Every spring, from third through fifth grade, I would race to the kitchen each morning and tear through the paper in hopes of finding out that the Medallion Hunt had begun. Finally, on one glorious Monday every year, after flipping the Wichita Eagle open to page 1A of the Local & State section, I’d find the four-line rhyming clue I had waited for so patiently.
Once the clues started showing up in the paper — one a day, for two weeks — my friend Amy and I staked claim to a table in the cafeteria, laid them out and pored over them, one at a time, looking for patterns and rhythms and anything that may lead us to the prize. The rules were simple: Officials hid a small, golden medallion somewhere within city limits, on public property. Using only the clues and their mental prowess, readers were to deduce the location and find the medallion. The first to bring the medallion to the Wichita Eagle offices won $3,000, money Amy and I were determined to win.
We never found the medallion. But not for lack of trying. One afternoon, swearing I’d decoded the riddle, my mother drove me south to a tiny, ill-kept park. I gave up after an hour of searching, visions of dancing with Cinderella and riding Space Mountain popping like bubbles in my 10-year-old head. A few days later a man found the medallion close to where I’d been, hidden in a Barney coin purse.

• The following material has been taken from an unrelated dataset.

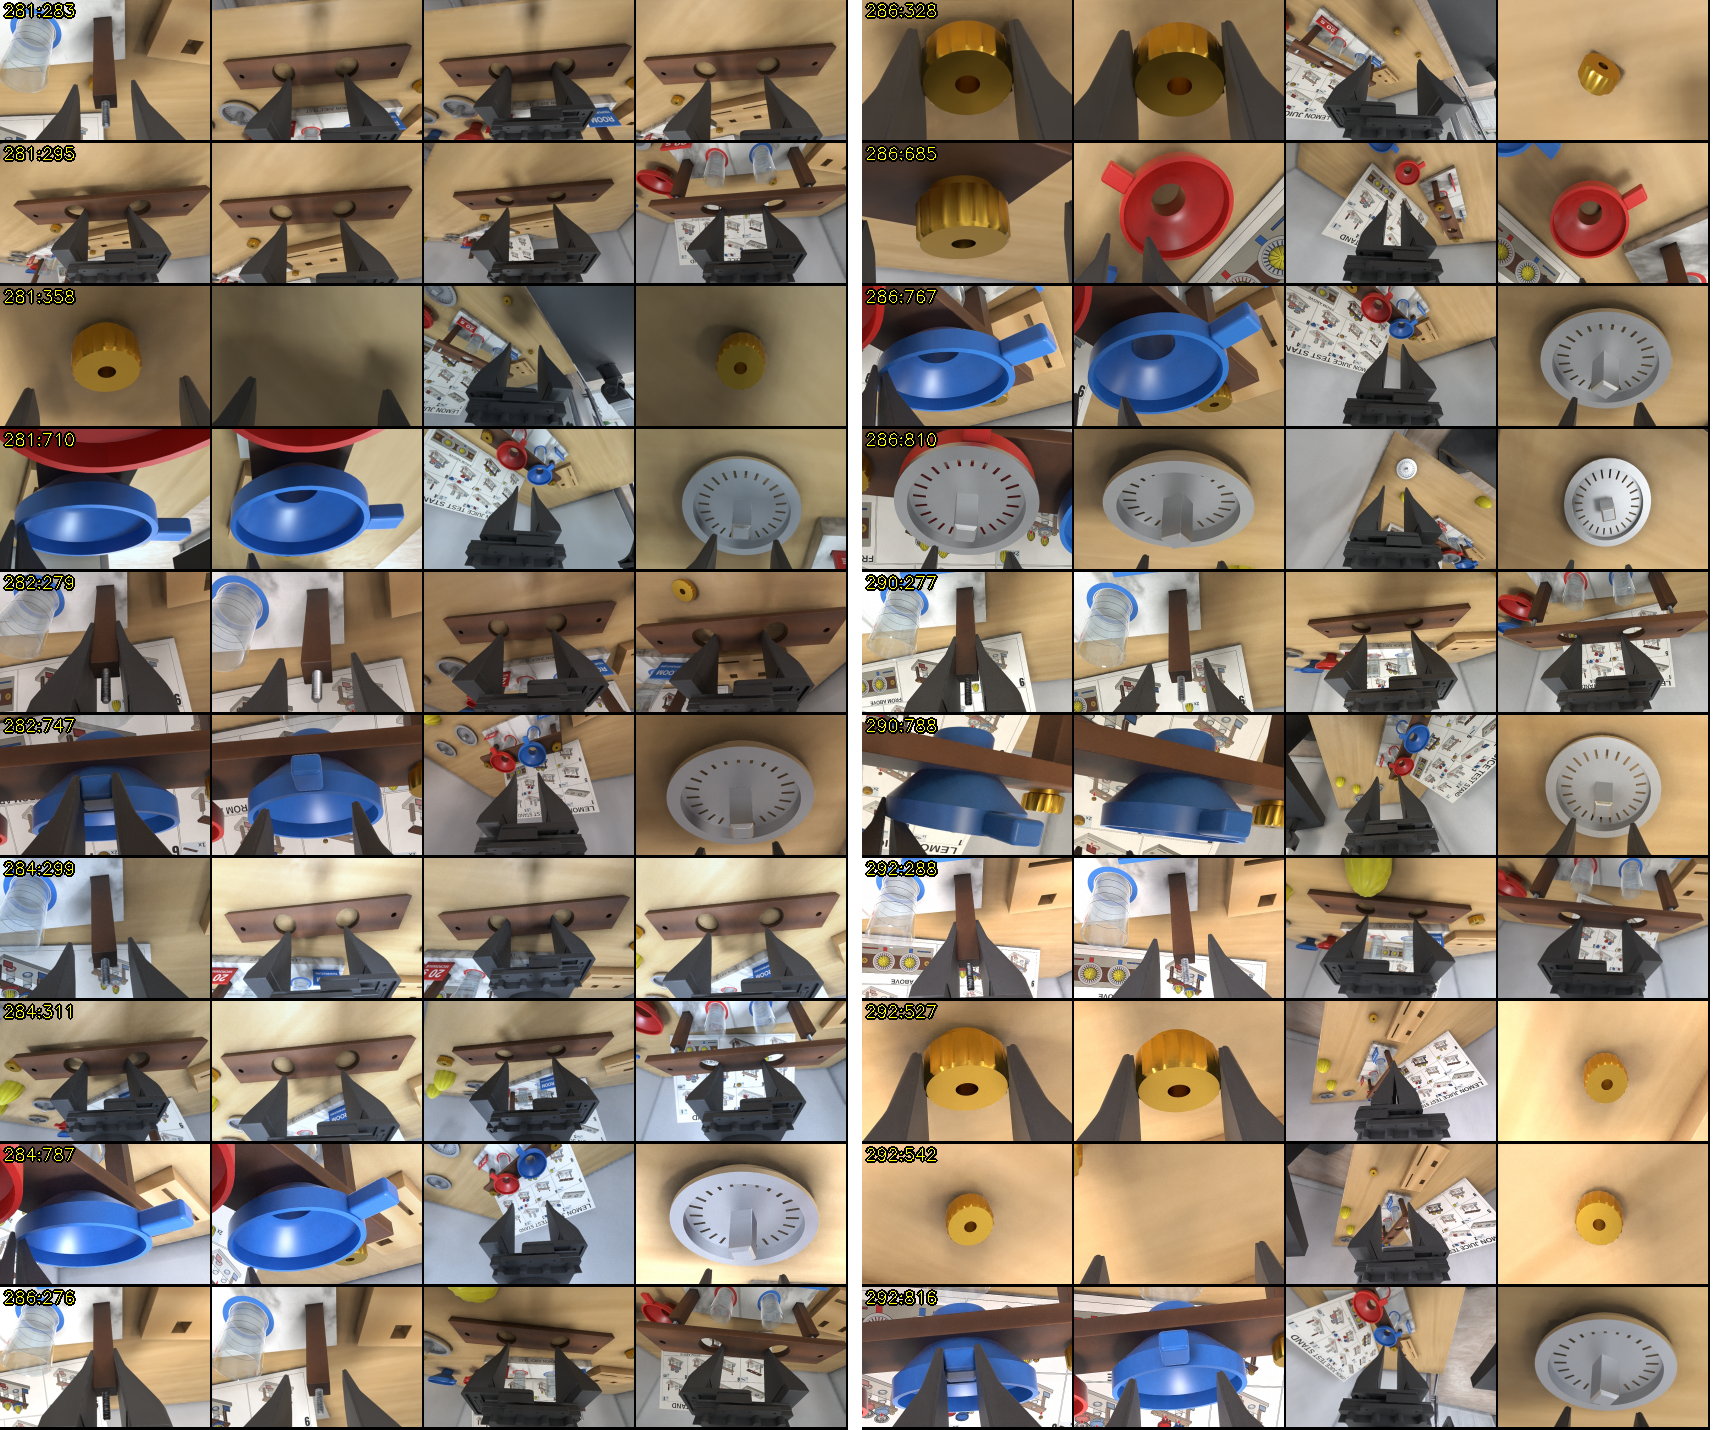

Even though I never found the medallion, the hunt served only as a lead-in to the Greatest Event of the Year — the Wichita River Festival. For nine days, almost 400,000 people gathered in downtown Wichita, crossing the Douglas St. bridge to attend the carnival on the other side, and laying in the grass beside the Arkansas River. Most only attend the first day of the Festival (the Sundown Parade) and the last (fireworks over the Arkansas to the musical stylings of the Wichita Symphony Orchestra). I wanted to attend them all, spending as much time downtown as possible, sitting in the sun with a tank top and shorts, watching goofy barefoot water-skiers fall off their six-man pyramids. Downtown Wichita is wonderful in a way that no city can perfect, and even though it’s a 15-minute drive from my house, it’s the only part of the city I miss painfully, because it was that vibrant taste of freedom and individuality always missing in suburban life.
Take a left out of my high school’s parking lot, follow Douglas St. under I-135. Pass the QuikTrip that served me a 98-cent mocha every morning before school. To the right stand the red brick warehouses that make up Old Town. I spent last summer working in Old Town Square, taking my lunchtime to call Northwestern friends while walking the puppies that commuted with their owners to the office. To the left is Wichita’s half-hearted attempt at skyscrapers — in my sophomore year, I watched the River Festival fireworks from the penthouse of our tallest building before racing my best friends down all 26 flights of stairs. The elevator had broken during the hour we were upstairs.
Cross the Arkansas River to Delano, historic Wichita, where local bands rented a skate park for concerts that one summer I pretended to be a scene kid. After shows we migrated to the Vagabond, the smoky little bar next door that let us sit in the back playing board games as the cooler kids finished their packs of cigarettes.
Come early May — May 8 this year — this little stretch of Douglas is transformed into the River Festival. A large outdoor food court pops up near my old office. The bridge over the Arkansas River is blocked off.
When I was at home, these little changes meant the most exciting time of the year was coming. The River Festival was about to begin. But because Northwestern is in session so late into summer, I’ll miss it this year and the next, and likely the years after that. My last memory of it, then, will be climbing up a hill on the west side of the river with blankets and sandwiches, cuddling into the blanket to fend off the last spring chills, and laying against the hill as the fireworks exploded above us. For an hour, we owned the city. We didn’t realize the city owned us — and wouldn’t let us escape its grasp quite that easily.
I can hate some of Wichita, with its strange, backward policies and hyper-Christian populace, but I can never fault downtown. As the River Festival approaches in spring, and I can only sit anxiously in the library awaiting one midterm or another, my throat clenches and my heart beats faster. It hurts me not to be home, just for those nine days.
The Medallion Hunt, which stopped running in 2001, is being revived this year with one small alteration: instead of hiding a real medallion, the Eagle will ask readers to name the location in Wichita where it is virtually “hidden” based on a series of clues. Were I home, I would resent this stupid change, as half the fun is the hunt. But since I live elsewhere now, I fully intend to take home the $3,000 I should have won 10 years ago.